I hadn’t known, for example, about Mabel Hubbard, the woman who would become Bell’s wife. I hadn’t known that she was deaf and that her childhood was entwined with the founding of the Clarke School. I didn’t know that her family didn’t want her to marry Bell but that he fought for her right to decide for herself. I hadn’t known that Bell’s mother was also deaf, and that she had resisted her son’s marriage to a deaf woman, fearing that they would have deaf children. But Bell shrugged her off, too. I hadn’t known that the telephone had sprung from his work with the deaf, or that it was, in his mind, a distraction from his larger mission: oralism. And when his telephone investors threatened to pull out because he was spending too much time teaching, he refused to back down. Deaf education, he insisted, was his life’s work. In the beginning, he didn’t sound like the eugenicist he would become.
I wanted to know what Bell’s contemporaries in the deaf world thought, and so I found an old library copy of Albert Ballin’s diatribe against oralism, The Deaf Mute Howls.
Its opening lines lodged deep inside of me: “Long, loud and cantankerous is the howl raised by the deaf-mute! It has to be if he wishes to be heard and listened to. He ought to keep it up incessantly until the wrongs inflicted on him will have been righted and done away with forever.” This made sense to me, but I was surprised later in the book, when Ballin described his friendship with Bell. He wrote that “there never existed a more gracious, more affable, more fun-loving or jollier fellow on this sorry old globe than Dr. Bell. His character was without blemish.… His love and sympathy for the deaf were boundless, and should never be questioned.”
But how could a deaf man with such revolutionary fire and pro–sign language allegiances be friends with Bell? There was something I didn’t understand, both about Bell and his tangle of ideas and influences. I began to realize that Bell—like the hospital staff, like the teachers of my grandmother’s childhood, like so many hearing people—probably set out wanting to help and to heal and to empower. This didn’t erase the harm he did, but it did raise a bigger question, a question with implications not only for Bell’s legacy but for so many of us: How does a man set out with such ferocity of love and work and end up using his place of power to advocate for ethnocide? He had good intentions, sure, but could “good intentions” really absolve him of the harm he wrought?
In order to answer these questions, and to understand how I—and hearing people everywhere—could avoid making the mistakes Bell made, I knew I would need to center my attention not on the telephone but on Bell’s own self-professed life’s mission—to teach the deaf to speak. Over the next fifteen years, I dug into everything I could find: Bell’s private letters and his wife’s diaries, nineteenth-century deaf newspapers and contemporary deaf studies journals, and archives ranging from the Clarke School Library to the Library of Congress to find out who Bell really was.

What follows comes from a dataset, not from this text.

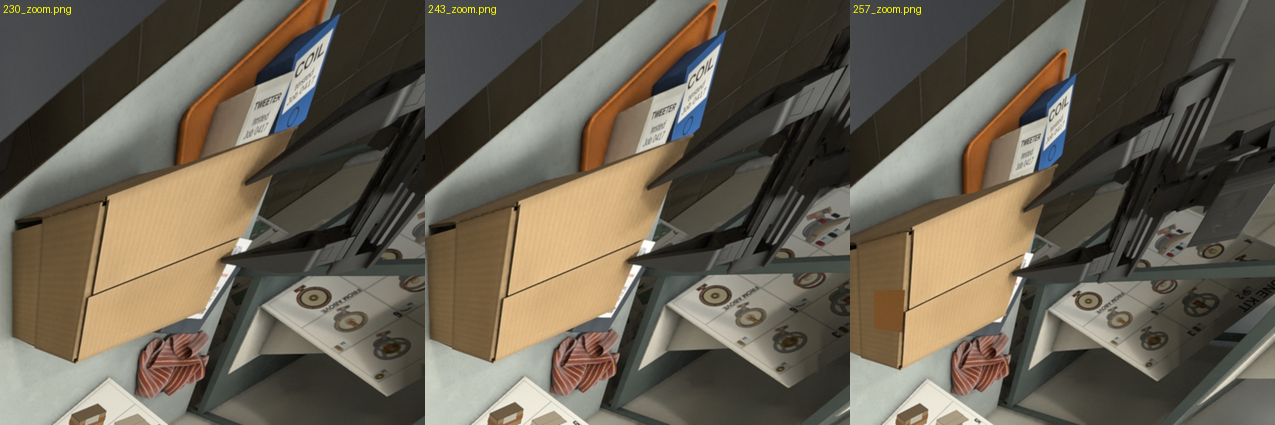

I did not expect to find a coming-of-age story, a romance, and a fall from grace along the way. I did not expect that I would grow strangely fond of Bell, nor that my anger at him could rage even deeper. I guess I never expected to understand him—not in any real way—or that in my quest to understand him, I would also learn painful truths about myself. His legacy, after all, has fundamentally shaped the way deafness is viewed in the hearing world, and I live in that world. I had set out wanting to burn Bell’s legacy to the ground, but to do that would be to turn away from him, to pretend there were no parts of him lingering in me. At some point I knew: what I really needed to do was to face him, the whole complicated tragedy of him.